Иллюстрация 2.5. Ожидаемые изменения уровня неравенства в зависимости от дохода на душу населения и этапа реализации промышленной революции. Источник: Piketty, Saez and Zucman, World Inequality Report 2018.
На этом графике Первая промышленная революция, обозначенная Милановичем, примерно совпадает с первыми двумя промышленными революциями, когда, соответственно, получили распространение поезда и паровая тяга, а также двигатель внутреннего сгорания и электричество. Вторая промышленная революция примерно соответствует Третьей и Четвертой промышленным революциям, которые среди прочих инноваций принесли нам компьютер и искусственный интеллект. Его точка зрения понятна. Он считает, что технологии ведут к увеличению неравенства, но по мере того, как мы адаптируемся к ним и принимаем меры по устранению вызванного ими неравенства, позже мы сможем добиться его сокращения. Мы вернемся к этой идее во второй части книги.
Но несмотря на предупреждения Кузнеца и недавнюю работу Милановича, политики во всем мире пошли дальше и сделали ставку на стратегию, отдавшую предпочтение росту валовых показателей, а не инклюзивному развитию и быстрому внедрению технологий, а не более взвешенному управлению технологическим развитием. Это было ошибкой, потому что сегодня, в век быстрого технологического развития, налицо естественная тенденция к увеличению неравенства. Для политиков теперь намного важнее принять контрмеры, чтобы замедлить или остановить развитие данной тенденции. То, что мы не сделали этого до сих пор, составляет второе «проклятие» Кузнеца и подразумевает, что многие люди во всем мире платят очень высокую цену за технический прогресс, которого мы достигли в последние годы.
Третье и последнее «проклятие» Кузнеца касается влияния на окружающую среду. Как только «кривая Кузнеца» устремилась вверх в 1960–1970-х годах, начало расти и беспокойство о внешних эффектах, вызванных высокими темпами экономического роста на Западе: увеличении загрязняющих выбросов, ухудшении экологической обстановки и истощении природных ресурсов. Учитывая захватывающий Запад консьюмеризм и быстрый рост численности населения во всех регионах мира, резонно задаться вопросом, какой урон наша социально-экономическая система нанесла глобальному всеобщему достоянию. Из-за машин и заводов в городах царил смог; в защитном озоновом слое обнаружена растущая дыра; строительство атомных электростанций неизбежно связано с появлением ядерных отходов; мы повсеместно используем пластик и прочие вредные для человека и окружающей среды материалы (например, асбест в строительстве).
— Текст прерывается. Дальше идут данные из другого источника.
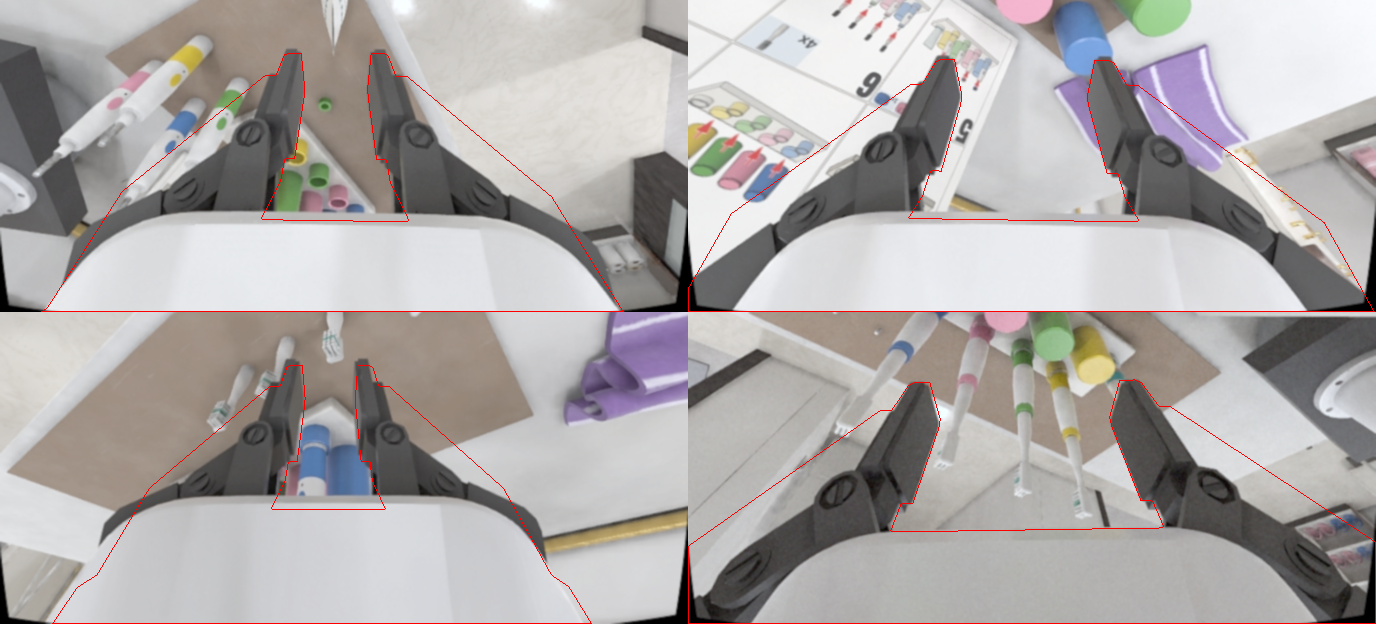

Однако аналогично наблюдению Кузнеца, касающемуся неравенства, некоторые экономисты считали, что волноваться не о чем: как только они обнаружили рост темпов загрязнения окружающей среды, появились обнадеживающие признаки того, что оно тоже со временем снизится. Действительно, по мере того как усложнялись технологии производства, они становились и более экологически чистыми, и ресурсо-эффективными. При рассмотрении отдельных категорий товаров и услуг создается впечатление, что экологический ущерб совпадает с экологической «кривой Кузнеца». Все приходили к мысли, что если подождать еще несколько лет или десятилетий, то и эта проблема, как и ранее существовавшее неравенство, разрешится сама собой. К сожалению, так не случилось.